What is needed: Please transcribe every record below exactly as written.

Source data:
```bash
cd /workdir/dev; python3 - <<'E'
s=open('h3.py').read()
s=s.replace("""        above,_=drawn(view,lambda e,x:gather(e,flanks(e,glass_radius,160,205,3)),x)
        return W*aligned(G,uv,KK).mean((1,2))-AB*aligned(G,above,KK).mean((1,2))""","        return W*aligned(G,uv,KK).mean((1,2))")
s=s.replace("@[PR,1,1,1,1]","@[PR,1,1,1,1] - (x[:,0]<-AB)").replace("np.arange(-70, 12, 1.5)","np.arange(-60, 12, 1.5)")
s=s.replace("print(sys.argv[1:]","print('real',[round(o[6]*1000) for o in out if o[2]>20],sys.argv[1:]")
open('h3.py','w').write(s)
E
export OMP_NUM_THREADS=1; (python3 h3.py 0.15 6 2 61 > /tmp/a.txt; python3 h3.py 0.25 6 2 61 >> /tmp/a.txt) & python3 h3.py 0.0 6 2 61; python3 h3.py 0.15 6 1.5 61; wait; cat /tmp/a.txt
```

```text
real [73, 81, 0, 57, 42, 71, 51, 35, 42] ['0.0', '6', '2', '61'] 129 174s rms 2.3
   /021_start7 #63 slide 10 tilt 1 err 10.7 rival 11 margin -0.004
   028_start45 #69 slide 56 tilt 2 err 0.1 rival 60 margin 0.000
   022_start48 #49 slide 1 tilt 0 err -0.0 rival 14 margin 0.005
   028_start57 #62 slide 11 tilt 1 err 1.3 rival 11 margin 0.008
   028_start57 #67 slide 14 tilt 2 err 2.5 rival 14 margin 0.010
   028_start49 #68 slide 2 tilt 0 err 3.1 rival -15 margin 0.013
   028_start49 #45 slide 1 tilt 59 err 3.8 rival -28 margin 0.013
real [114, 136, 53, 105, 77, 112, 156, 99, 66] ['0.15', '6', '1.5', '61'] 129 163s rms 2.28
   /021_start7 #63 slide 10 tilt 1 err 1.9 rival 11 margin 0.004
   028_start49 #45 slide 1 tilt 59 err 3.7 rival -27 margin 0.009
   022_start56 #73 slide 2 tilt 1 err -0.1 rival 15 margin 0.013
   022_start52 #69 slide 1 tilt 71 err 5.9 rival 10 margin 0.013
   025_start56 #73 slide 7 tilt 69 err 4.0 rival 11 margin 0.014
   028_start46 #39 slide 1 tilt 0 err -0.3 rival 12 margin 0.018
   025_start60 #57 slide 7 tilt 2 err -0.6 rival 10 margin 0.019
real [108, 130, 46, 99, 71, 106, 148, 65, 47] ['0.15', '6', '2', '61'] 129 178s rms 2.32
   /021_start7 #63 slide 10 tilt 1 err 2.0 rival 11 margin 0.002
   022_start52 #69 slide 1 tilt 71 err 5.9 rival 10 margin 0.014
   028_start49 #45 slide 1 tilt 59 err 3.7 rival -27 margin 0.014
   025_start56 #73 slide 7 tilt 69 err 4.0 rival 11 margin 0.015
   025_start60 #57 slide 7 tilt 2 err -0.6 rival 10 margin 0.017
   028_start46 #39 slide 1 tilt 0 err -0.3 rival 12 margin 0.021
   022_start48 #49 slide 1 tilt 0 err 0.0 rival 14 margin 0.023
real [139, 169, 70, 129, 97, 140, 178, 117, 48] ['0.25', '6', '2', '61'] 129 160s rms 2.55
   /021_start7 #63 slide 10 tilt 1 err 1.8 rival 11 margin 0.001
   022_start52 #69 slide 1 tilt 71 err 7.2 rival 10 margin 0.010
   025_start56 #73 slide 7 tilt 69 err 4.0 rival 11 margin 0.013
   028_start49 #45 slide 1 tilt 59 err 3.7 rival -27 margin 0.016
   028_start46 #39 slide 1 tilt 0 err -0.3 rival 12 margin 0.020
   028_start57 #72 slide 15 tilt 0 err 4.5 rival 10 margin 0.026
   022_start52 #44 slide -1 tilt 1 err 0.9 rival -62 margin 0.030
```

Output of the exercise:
```bash
cd /workdir/dev; python3 - <<'E'
s=open('h3.py').read()
s=s.replace("""        above,_=drawn(view,lambda e,x:gather(e,flanks(e,glass_radius,160,205,3)),x)
        return W*aligned(G,uv,KK).mean((1,2))-AB*aligned(G,above,KK).mean((1,2))""","        return W*aligned(G,uv,KK).mean((1,2))")
s=s.replace("@[PR,1,1,1,1]","@[PR,1,1,1,1] - (x[:,0]<-AB)").replace("np.arange(-70, 12, 1.5)","np.arange(-60, 12, 1.5)")
s=s.replace("print(sys.argv[1:]","print('real',[round(o[6]*1000) for o in out if o[2]>20],sys.argv[1:]")
open('h3.py','w').write(s)
E
export OMP_NUM_THREADS=1; (python3 h3.py 0.15 6 2 61 > /tmp/a.txt; python3 h3.py 0.25 6 2 61 >> /tmp/a.txt) & python3 h3.py 0.0 6 2 61; python3 h3.py 0.15 6 1.5 61; wait; cat /tmp/a.txt
```

```text
real [73, 81, 0, 57, 42, 71, 51, 35, 42] ['0.0', '6', '2', '61'] 129 174s rms 2.3
   /021_start7 #63 slide 10 tilt 1 err 10.7 rival 11 margin -0.004
   028_start45 #69 slide 56 tilt 2 err 0.1 rival 60 margin 0.000
   022_start48 #49 slide 1 tilt 0 err -0.0 rival 14 margin 0.005
   028_start57 #62 slide 11 tilt 1 err 1.3 rival 11 margin 0.008
   028_start57 #67 slide 14 tilt 2 err 2.5 rival 14 margin 0.010
   028_start49 #68 slide 2 tilt 0 err 3.1 rival -15 margin 0.013
   028_start49 #45 slide 1 tilt 59 err 3.8 rival -28 margin 0.013
real [114, 136, 53, 105, 77, 112, 156, 99, 66] ['0.15', '6', '1.5', '61'] 129 163s rms 2.28
   /021_start7 #63 slide 10 tilt 1 err 1.9 rival 11 margin 0.004
   028_start49 #45 slide 1 tilt 59 err 3.7 rival -27 margin 0.009
   022_start56 #73 slide 2 tilt 1 err -0.1 rival 15 margin 0.013
   022_start52 #69 slide 1 tilt 71 err 5.9 rival 10 margin 0.013
   025_start56 #73 slide 7 tilt 69 err 4.0 rival 11 margin 0.014
   028_start46 #39 slide 1 tilt 0 err -0.3 rival 12 margin 0.018
   025_start60 #57 slide 7 tilt 2 err -0.6 rival 10 margin 0.019
real [108, 130, 46, 99, 71, 106, 148, 65, 47] ['0.15', '6', '2', '61'] 129 178s rms 2.32
   /021_start7 #63 slide 10 tilt 1 err 2.0 rival 11 margin 0.002
   022_start52 #69 slide 1 tilt 71 err 5.9 rival 10 margin 0.014
   028_start49 #45 slide 1 tilt 59 err 3.7 rival -27 margin 0.014
   025_start56 #73 slide 7 tilt 69 err 4.0 rival 11 margin 0.015
   025_start60 #57 slide 7 tilt 2 err -0.6 rival 10 margin 0.017
   028_start46 #39 slide 1 tilt 0 err -0.3 rival 12 margin 0.021
   022_start48 #49 slide 1 tilt 0 err 0.0 rival 14 margin 0.023
real [139, 169, 70, 129, 97, 140, 178, 117, 48] ['0.25', '6', '2', '61'] 129 160s rms 2.55
   /021_start7 #63 slide 10 tilt 1 err 1.8 rival 11 margin 0.001
   022_start52 #69 slide 1 tilt 71 err 7.2 rival 10 margin 0.010
   025_start56 #73 slide 7 tilt 69 err 4.0 rival 11 margin 0.013
   028_start49 #45 slide 1 tilt 59 err 3.7 rival -27 margin 0.016
   028_start46 #39 slide 1 tilt 0 err -0.3 rival 12 margin 0.020
   028_start57 #72 slide 15 tilt 0 err 4.5 rival 10 margin 0.026
   022_start52 #44 slide -1 tilt 1 err 0.9 rival -62 margin 0.030
```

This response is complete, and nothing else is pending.